You and me, thought Isobel. But Frank had been decent to her. More than the others. No reason to embarrass the man.
“Good luck with your acting,” he said.
“Thanks. You, too,” said Isobel. “I mean, with your new job.”
Frank touched his hand to his hat in a strangely old-fashioned gesture and left. Isobel checked the time and was surprised to see it was later than she thought. Almost five, and there were still plenty of papers to sort through. It occurred to her that it might make sense to stay after everyone else had gone and warm up in the ladies’ room. Dashing around town during rush hour in punishing rain with no umbrella wasn’t the best way to prepare for an audition, and if she went straight from the office, it was only two quick stops on the subway. Besides, she couldn’t remember which shift Delphi was working tonight, and Isobel still hadn’t told her about the audition. She was glad some instinct had made her bring her music to work.
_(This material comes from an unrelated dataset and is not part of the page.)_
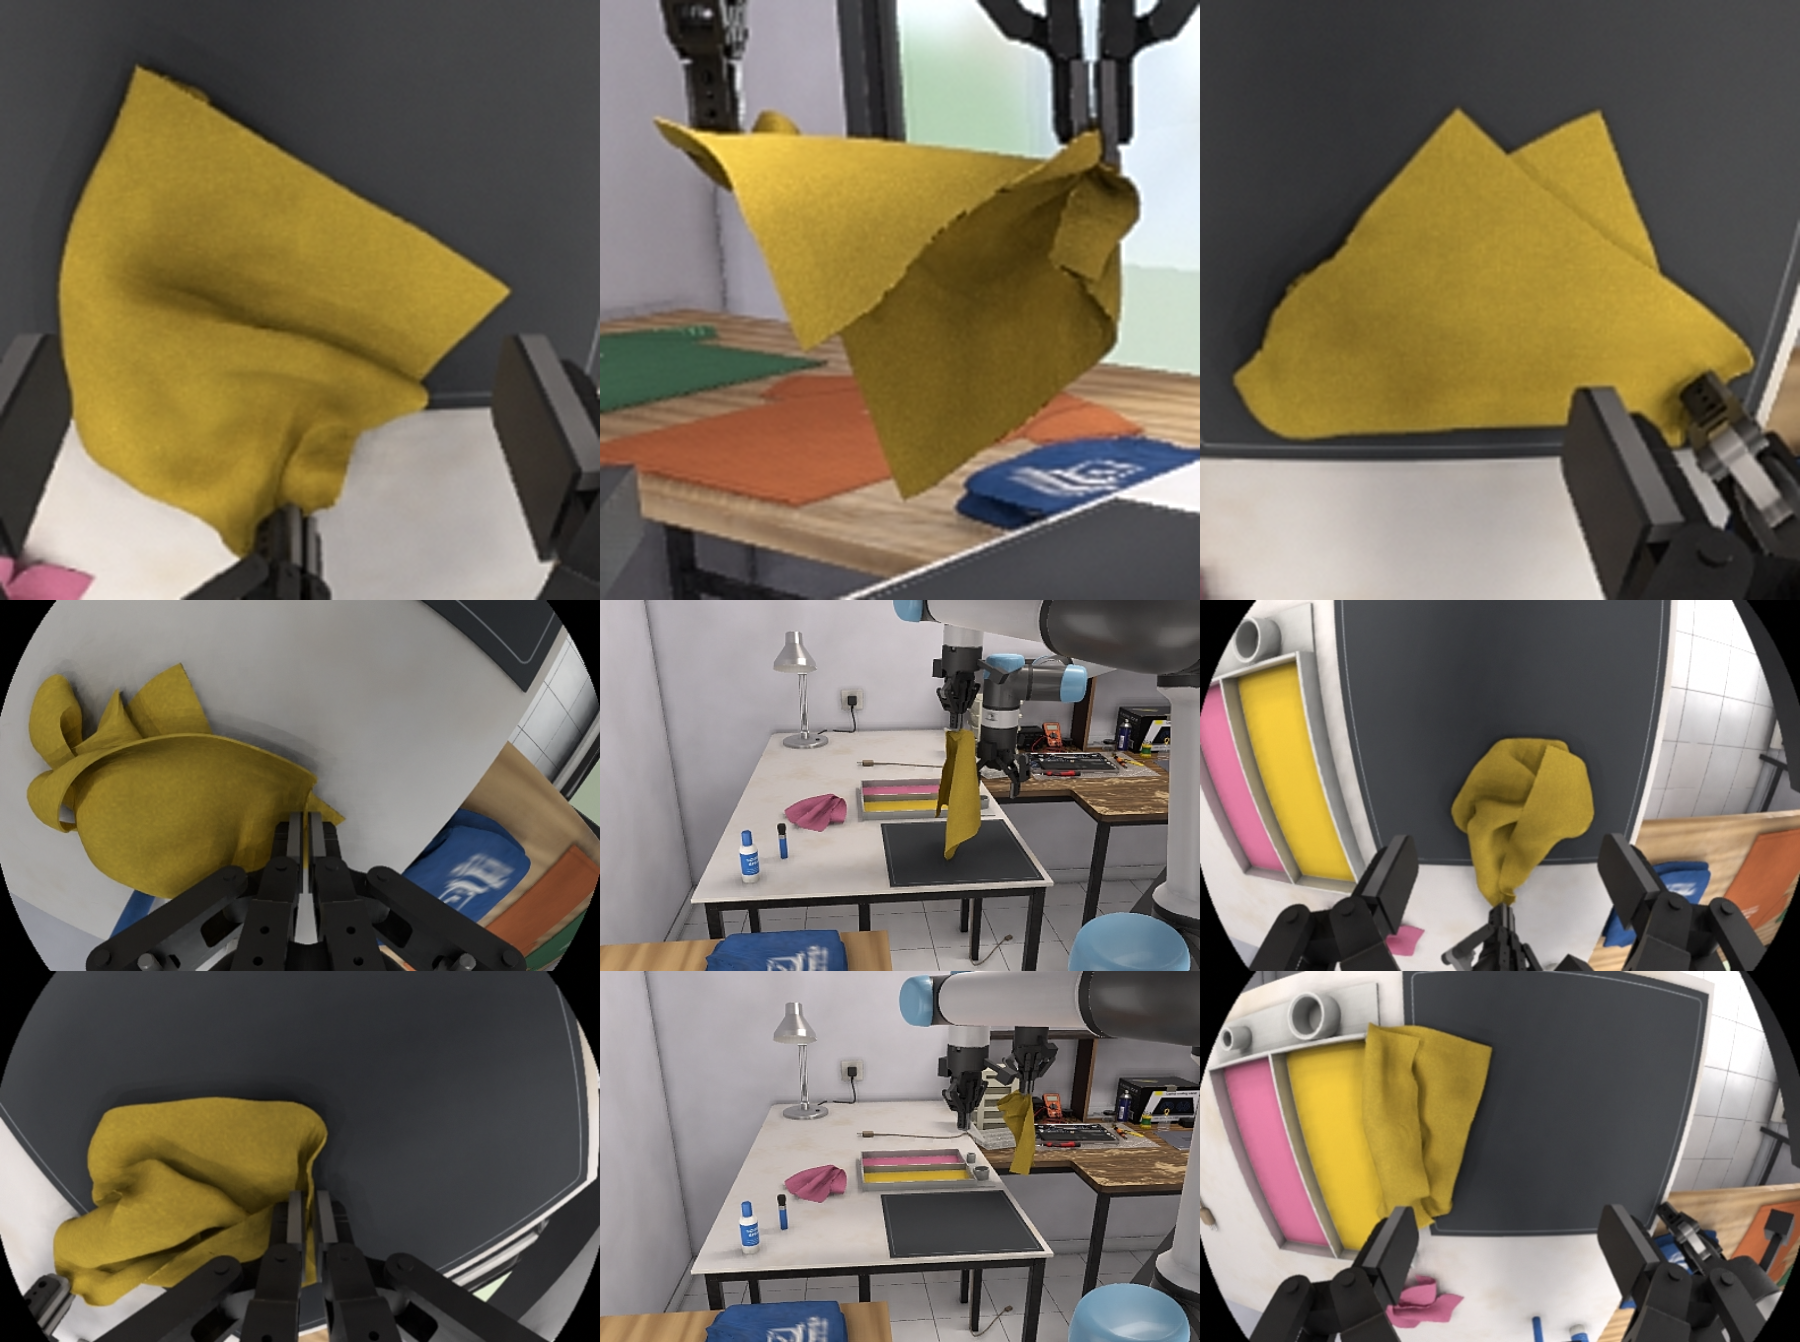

As long as everyone else left on time, she could linger, finish sorting, and have the place more or less to herself.
At quarter past five, Paula appeared at Isobel’s desk, her raincoat slung over her arm.
“I’d like to say it’s been a pleasure, but of course, it hasn’t.” Paula made no attempt to disguise her sneer.
Isobel returned her gaze coldly. “Good luck. I hear it’s lonely in the middle.”
Without another word, Paula turned on her heel and strode down the hall.
I’ve never been so happy to see anybody’s ass in my life, Isobel thought, casting her mind back to her very first day and the floral skirt Paula had been wearing. It reminded her of the security photo Detective Kozinski had shown her of a woman leaving the building in a floral skirt. As far as Isobel knew, she had never been identified. A wisp of a thought fluttered along the outer edge of her mind, a flash of half-delineated insight that didn’t alight long enough for her to grasp it. She closed her eyes and tried to bring it back, but it had vanished.
Down the hall, more people were abandoning their cubicles for the weekend, although the lights were still on in some side offices. Another advantage to staying late was that she’d be able to squeeze out a few extra billable hours on her last day. InterBank Switzerland supports the arts, she thought with some satisfaction. And who knew how long it would be before James sent her out again?
James! She had completely forgotten to call him back.
She grabbed the phone and dialed Temp Zone.
“Hello, this is James Cooke, and you’ve reached my voice mail…”
Oh well, she thought, replacing the receiver. She’d have to wait until Monday to hear whatever it was he wanted to tell her. There was no way she was going to call his cell phone again. Not after the last time.
By six fifteen, she had reduced the contents of Frank’s boxes to two medium-sized piles. As she carried Paula’s pile to her office, Isobel realized that this was the first time she’d actually been inside. It was perversely clean. The desk was neatly organized, and every book was lined up precisely one inch from the edge of the bookshelves. Several C-level business magazines, a testament to Paula’s not-so-secret ambitions, lay on a small table, fanned out like they might be in a doctor’s office before bored or nervous patients had scattered them about. Isobel was struck with the urge to vandalize the room, but she resisted. Paula was her own punishment.
Instead, she tossed her stack of papers sloppily on the desk. She smiled to herself and turned to leave.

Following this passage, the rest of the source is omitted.